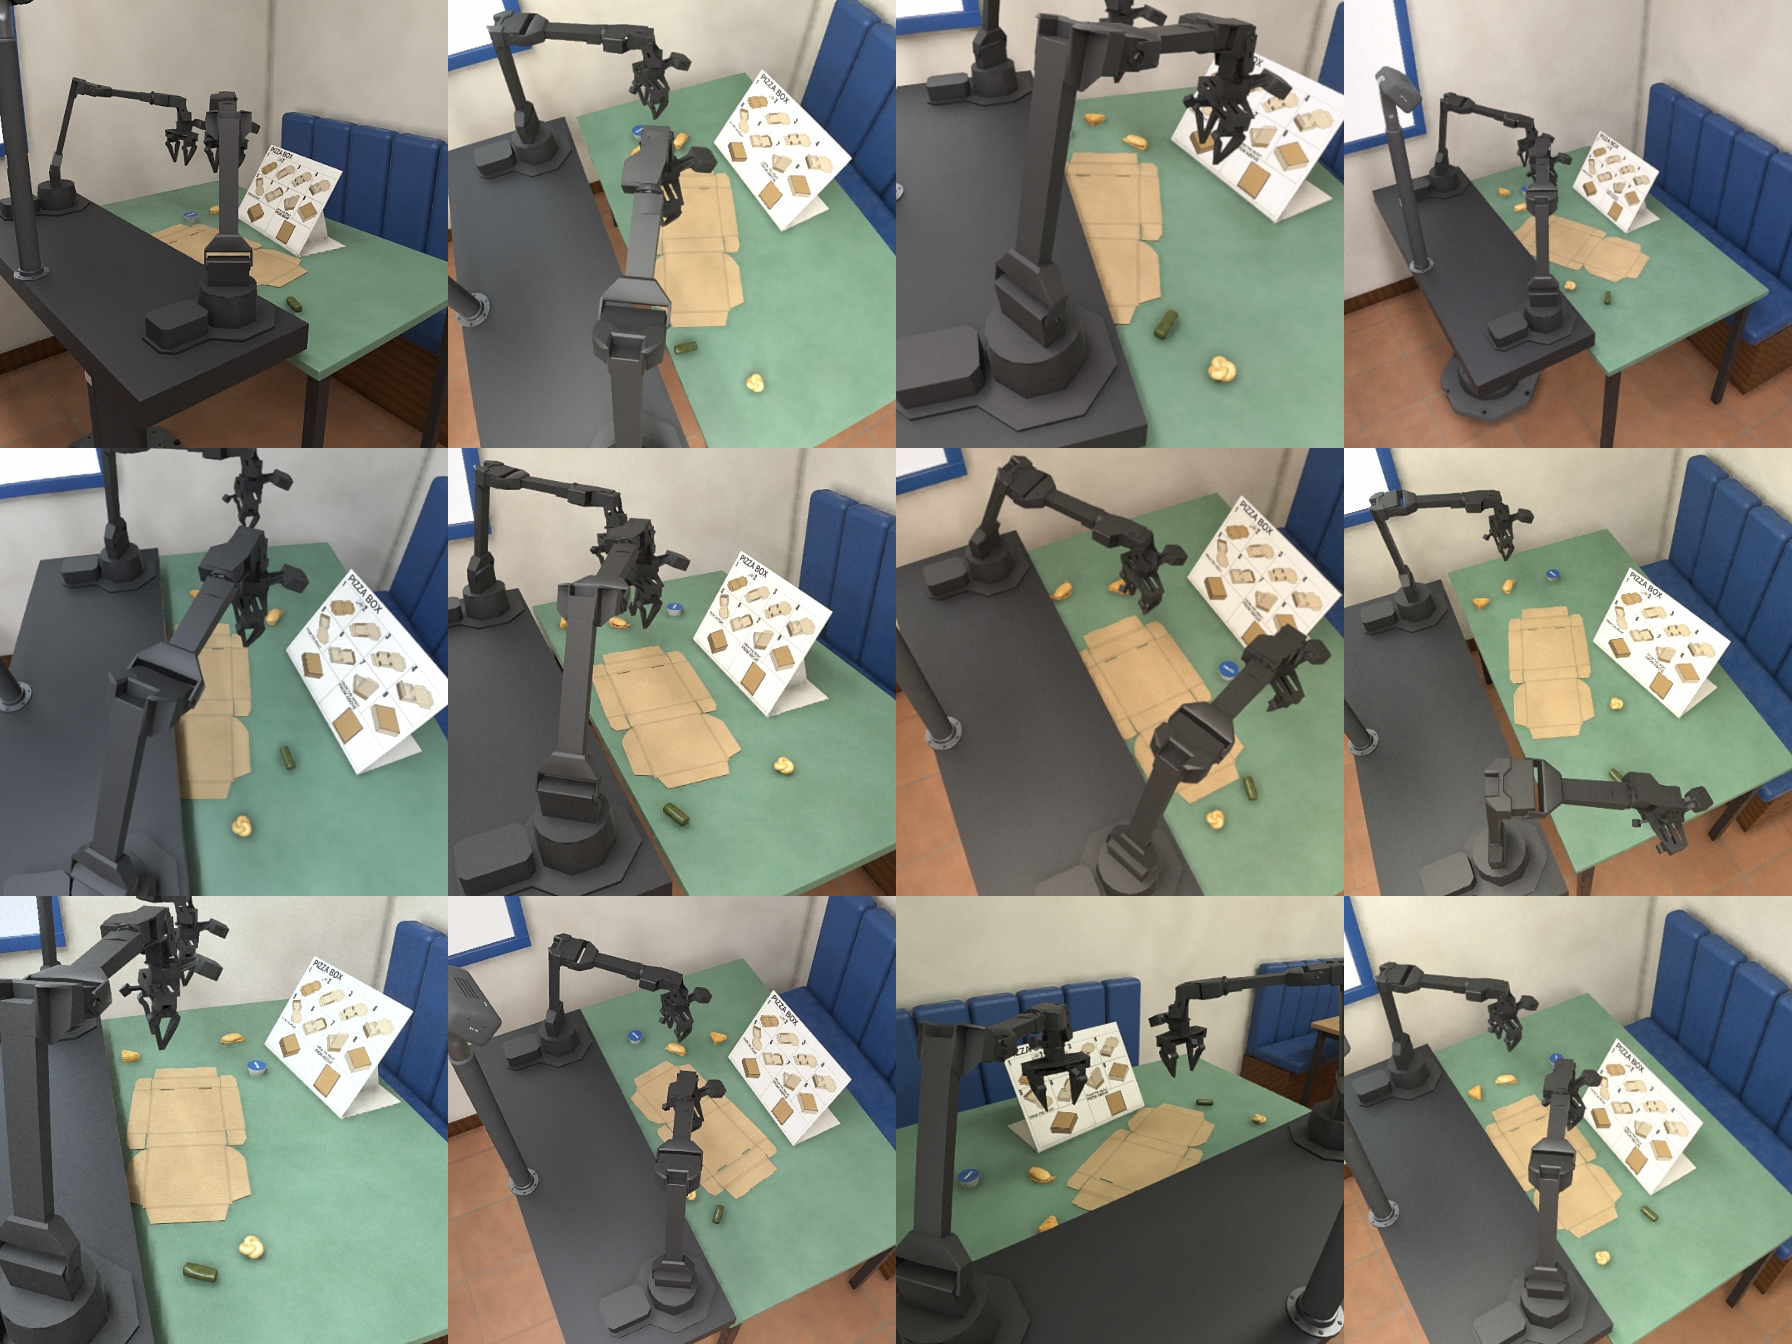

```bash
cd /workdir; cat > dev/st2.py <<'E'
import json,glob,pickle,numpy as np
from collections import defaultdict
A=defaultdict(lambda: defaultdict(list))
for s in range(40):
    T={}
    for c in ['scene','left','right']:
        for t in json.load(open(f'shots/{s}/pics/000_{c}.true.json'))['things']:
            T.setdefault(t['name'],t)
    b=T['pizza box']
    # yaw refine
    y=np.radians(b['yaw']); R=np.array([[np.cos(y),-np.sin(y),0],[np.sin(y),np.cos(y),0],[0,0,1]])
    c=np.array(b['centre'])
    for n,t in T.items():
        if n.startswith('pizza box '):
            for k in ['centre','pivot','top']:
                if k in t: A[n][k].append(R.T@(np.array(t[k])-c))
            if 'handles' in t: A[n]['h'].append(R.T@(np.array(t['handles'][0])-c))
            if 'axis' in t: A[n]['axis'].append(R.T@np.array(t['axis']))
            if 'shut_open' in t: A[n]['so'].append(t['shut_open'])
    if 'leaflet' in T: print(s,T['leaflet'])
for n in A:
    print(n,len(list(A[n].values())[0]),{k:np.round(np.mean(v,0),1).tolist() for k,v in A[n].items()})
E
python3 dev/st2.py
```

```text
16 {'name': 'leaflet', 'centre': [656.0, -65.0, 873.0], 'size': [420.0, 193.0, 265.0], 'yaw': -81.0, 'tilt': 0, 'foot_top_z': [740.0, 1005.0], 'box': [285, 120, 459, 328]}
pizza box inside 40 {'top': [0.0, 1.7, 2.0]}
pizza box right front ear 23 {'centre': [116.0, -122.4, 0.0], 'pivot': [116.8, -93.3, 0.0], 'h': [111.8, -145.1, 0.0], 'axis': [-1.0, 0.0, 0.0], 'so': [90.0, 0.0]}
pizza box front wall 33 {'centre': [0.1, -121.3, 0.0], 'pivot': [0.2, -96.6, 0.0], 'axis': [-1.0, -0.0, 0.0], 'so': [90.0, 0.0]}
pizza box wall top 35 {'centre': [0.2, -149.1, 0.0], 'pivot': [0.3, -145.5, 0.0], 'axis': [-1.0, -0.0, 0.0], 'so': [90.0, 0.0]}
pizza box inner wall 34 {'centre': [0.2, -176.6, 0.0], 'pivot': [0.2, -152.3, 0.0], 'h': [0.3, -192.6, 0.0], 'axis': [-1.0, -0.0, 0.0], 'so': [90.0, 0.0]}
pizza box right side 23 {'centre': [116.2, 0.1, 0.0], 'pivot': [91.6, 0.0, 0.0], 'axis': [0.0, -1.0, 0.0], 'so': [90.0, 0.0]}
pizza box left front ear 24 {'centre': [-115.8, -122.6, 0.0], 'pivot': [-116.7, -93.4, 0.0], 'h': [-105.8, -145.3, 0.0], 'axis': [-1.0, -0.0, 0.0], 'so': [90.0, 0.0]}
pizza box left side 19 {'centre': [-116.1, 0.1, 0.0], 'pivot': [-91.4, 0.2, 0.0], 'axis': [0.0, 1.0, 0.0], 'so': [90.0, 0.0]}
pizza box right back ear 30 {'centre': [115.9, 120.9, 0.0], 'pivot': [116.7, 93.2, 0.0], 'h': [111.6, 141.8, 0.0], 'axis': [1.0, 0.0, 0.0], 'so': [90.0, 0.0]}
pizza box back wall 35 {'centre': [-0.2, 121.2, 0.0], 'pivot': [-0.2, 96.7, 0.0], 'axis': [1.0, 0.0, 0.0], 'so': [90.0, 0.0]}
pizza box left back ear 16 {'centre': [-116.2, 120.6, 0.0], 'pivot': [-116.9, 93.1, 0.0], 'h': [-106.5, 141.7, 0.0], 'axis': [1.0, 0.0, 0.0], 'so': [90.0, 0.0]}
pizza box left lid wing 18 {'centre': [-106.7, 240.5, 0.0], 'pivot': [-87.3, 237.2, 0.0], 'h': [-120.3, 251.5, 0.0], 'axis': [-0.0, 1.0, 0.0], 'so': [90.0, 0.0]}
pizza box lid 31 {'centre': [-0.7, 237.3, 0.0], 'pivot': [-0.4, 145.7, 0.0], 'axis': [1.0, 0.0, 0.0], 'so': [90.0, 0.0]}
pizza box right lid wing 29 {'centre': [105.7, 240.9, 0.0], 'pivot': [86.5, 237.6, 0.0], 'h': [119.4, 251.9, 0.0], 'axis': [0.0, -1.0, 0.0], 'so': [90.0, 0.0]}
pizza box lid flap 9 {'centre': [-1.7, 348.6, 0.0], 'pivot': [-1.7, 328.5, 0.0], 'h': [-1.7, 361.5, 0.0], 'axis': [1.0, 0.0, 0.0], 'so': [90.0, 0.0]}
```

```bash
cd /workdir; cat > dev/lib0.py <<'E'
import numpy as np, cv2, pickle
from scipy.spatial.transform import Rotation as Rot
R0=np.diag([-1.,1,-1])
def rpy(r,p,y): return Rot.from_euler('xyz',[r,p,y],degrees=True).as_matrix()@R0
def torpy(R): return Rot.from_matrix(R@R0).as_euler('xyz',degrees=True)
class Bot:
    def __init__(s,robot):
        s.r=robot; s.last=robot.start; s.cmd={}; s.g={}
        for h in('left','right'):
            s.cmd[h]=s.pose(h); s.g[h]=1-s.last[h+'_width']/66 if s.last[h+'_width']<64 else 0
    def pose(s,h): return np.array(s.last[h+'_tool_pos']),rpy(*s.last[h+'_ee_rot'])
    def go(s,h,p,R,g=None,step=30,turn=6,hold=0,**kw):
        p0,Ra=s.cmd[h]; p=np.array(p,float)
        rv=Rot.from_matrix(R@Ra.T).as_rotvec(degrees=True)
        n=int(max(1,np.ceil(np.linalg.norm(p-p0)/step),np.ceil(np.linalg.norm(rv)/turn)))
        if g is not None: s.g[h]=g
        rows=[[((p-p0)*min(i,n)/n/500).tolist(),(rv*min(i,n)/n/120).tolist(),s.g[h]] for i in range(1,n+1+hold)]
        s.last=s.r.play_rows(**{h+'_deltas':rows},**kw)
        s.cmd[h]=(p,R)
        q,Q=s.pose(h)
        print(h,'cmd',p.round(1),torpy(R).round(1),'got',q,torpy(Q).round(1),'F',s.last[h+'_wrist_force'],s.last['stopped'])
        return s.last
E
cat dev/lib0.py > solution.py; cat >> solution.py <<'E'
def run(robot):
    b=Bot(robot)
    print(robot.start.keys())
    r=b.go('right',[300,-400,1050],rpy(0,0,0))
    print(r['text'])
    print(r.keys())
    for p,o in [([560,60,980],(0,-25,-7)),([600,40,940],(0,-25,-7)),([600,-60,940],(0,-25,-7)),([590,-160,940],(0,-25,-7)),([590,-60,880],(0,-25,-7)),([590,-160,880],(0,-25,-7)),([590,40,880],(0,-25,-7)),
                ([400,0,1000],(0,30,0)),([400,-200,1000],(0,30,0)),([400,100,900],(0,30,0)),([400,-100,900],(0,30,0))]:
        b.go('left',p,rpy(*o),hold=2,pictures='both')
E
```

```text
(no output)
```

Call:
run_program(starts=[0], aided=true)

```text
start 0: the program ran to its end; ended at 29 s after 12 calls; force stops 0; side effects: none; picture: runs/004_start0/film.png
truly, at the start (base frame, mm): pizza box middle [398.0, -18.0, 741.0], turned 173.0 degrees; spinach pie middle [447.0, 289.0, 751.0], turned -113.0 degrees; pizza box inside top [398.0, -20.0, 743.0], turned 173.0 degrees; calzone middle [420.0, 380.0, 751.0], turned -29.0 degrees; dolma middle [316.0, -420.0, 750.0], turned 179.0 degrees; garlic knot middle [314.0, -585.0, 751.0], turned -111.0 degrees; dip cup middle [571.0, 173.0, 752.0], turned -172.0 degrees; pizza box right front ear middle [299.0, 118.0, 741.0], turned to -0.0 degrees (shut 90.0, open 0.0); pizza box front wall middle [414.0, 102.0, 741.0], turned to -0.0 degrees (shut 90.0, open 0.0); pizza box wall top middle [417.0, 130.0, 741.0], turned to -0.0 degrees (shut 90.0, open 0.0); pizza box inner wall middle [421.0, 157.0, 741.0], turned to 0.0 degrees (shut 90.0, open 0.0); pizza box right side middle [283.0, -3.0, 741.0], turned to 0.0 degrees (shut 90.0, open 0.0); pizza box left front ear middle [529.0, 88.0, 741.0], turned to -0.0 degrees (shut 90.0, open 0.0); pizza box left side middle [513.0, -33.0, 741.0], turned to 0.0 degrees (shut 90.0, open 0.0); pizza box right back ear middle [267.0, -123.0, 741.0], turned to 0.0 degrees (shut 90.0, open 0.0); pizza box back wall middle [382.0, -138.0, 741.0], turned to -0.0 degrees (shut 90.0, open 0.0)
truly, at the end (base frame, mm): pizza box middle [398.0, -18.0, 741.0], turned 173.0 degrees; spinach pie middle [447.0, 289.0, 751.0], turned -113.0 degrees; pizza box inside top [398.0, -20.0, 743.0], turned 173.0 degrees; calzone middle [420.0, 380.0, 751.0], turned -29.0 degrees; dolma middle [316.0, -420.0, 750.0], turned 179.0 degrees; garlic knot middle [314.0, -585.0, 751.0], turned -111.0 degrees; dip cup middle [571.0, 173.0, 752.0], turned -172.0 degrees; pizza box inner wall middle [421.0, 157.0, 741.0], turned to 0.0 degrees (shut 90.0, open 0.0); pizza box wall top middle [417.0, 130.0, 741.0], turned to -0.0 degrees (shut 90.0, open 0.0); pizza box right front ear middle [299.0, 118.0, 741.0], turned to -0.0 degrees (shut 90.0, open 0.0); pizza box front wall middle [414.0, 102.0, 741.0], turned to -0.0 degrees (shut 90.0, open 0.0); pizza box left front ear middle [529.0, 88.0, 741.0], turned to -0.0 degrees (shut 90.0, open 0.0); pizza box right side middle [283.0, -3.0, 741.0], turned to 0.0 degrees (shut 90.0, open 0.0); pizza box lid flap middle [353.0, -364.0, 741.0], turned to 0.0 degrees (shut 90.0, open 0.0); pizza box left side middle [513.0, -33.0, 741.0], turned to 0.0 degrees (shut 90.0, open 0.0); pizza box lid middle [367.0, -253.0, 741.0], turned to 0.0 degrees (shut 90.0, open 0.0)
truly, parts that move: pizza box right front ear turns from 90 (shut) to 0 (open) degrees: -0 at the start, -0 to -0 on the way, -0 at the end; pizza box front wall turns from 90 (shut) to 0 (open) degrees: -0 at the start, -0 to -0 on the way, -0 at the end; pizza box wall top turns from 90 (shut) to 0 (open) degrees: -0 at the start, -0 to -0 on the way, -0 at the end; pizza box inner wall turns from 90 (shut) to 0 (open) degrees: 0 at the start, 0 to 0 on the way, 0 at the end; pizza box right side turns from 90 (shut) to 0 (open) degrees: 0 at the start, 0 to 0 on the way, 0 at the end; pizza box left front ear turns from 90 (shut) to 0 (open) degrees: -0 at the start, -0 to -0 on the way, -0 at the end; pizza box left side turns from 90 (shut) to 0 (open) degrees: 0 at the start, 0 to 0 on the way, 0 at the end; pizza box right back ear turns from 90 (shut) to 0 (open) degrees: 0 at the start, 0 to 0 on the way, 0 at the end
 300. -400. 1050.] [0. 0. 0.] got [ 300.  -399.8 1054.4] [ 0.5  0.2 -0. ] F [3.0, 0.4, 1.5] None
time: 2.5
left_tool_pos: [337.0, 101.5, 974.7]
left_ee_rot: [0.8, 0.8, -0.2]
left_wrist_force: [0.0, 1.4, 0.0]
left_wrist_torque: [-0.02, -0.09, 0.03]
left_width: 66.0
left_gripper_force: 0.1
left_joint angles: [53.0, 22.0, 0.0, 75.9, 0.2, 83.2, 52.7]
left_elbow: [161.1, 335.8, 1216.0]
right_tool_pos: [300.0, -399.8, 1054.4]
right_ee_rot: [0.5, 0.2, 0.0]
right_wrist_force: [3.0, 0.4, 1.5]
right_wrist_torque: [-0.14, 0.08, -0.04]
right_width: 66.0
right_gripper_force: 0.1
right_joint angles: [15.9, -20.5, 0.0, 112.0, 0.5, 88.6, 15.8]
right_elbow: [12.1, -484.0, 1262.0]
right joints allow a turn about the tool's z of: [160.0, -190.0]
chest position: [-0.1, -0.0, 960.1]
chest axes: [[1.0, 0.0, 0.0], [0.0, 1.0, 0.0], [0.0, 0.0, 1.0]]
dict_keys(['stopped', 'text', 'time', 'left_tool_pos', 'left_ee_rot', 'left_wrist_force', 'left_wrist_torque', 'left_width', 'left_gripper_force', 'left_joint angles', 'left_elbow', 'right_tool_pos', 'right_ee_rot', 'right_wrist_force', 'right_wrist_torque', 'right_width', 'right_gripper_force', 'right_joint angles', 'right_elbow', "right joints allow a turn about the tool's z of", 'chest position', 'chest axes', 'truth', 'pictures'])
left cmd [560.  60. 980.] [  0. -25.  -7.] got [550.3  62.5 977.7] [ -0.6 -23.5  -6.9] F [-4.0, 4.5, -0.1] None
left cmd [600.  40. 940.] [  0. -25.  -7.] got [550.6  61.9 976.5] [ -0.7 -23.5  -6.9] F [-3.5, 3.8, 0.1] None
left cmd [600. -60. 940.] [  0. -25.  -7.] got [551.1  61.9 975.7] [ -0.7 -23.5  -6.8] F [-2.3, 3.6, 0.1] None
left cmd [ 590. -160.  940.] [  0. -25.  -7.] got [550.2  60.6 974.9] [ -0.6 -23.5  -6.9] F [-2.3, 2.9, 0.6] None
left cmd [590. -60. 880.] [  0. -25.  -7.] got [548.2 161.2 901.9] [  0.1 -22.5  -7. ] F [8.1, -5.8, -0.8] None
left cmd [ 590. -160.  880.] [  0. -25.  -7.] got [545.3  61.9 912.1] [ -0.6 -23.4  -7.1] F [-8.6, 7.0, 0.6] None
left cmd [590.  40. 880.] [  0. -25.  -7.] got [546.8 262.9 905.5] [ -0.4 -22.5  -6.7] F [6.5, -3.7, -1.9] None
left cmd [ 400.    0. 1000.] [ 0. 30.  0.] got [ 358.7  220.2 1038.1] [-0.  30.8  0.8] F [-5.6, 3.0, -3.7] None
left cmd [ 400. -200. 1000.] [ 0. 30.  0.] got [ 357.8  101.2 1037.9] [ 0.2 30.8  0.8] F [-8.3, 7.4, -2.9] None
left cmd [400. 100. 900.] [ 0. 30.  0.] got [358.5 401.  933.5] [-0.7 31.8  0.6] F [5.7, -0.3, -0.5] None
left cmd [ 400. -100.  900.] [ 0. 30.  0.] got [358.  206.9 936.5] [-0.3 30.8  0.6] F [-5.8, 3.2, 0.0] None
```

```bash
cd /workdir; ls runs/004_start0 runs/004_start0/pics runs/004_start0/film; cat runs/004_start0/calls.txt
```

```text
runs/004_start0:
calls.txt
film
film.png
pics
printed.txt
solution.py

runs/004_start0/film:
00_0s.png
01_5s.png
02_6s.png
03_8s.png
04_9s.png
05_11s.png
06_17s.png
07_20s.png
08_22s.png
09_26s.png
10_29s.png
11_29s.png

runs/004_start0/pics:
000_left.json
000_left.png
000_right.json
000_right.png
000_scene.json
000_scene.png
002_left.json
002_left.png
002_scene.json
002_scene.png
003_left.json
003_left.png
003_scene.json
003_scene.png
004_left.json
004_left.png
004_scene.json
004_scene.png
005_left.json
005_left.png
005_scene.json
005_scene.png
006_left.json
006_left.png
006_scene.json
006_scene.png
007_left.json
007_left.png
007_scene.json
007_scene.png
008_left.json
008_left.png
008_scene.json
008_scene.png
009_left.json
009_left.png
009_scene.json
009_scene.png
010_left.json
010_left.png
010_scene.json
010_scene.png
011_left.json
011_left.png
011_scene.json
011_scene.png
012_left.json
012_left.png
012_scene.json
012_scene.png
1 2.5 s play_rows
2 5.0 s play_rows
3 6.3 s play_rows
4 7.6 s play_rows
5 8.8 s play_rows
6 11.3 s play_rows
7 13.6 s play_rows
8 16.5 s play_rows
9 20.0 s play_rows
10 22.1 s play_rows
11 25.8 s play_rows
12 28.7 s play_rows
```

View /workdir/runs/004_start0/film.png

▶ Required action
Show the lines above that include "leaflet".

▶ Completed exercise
    if 'leaflet' in T: print(s,T['leaflet'])
16 {'name': 'leaflet', 'centre': [656.0, -65.0, 873.0], 'size': [420.0, 193.0, 265.0], 'yaw': -81.0, 'tilt': 0, 'foot_top_z': [740.0, 1005.0], 'box': [285, 120, 459, 328]}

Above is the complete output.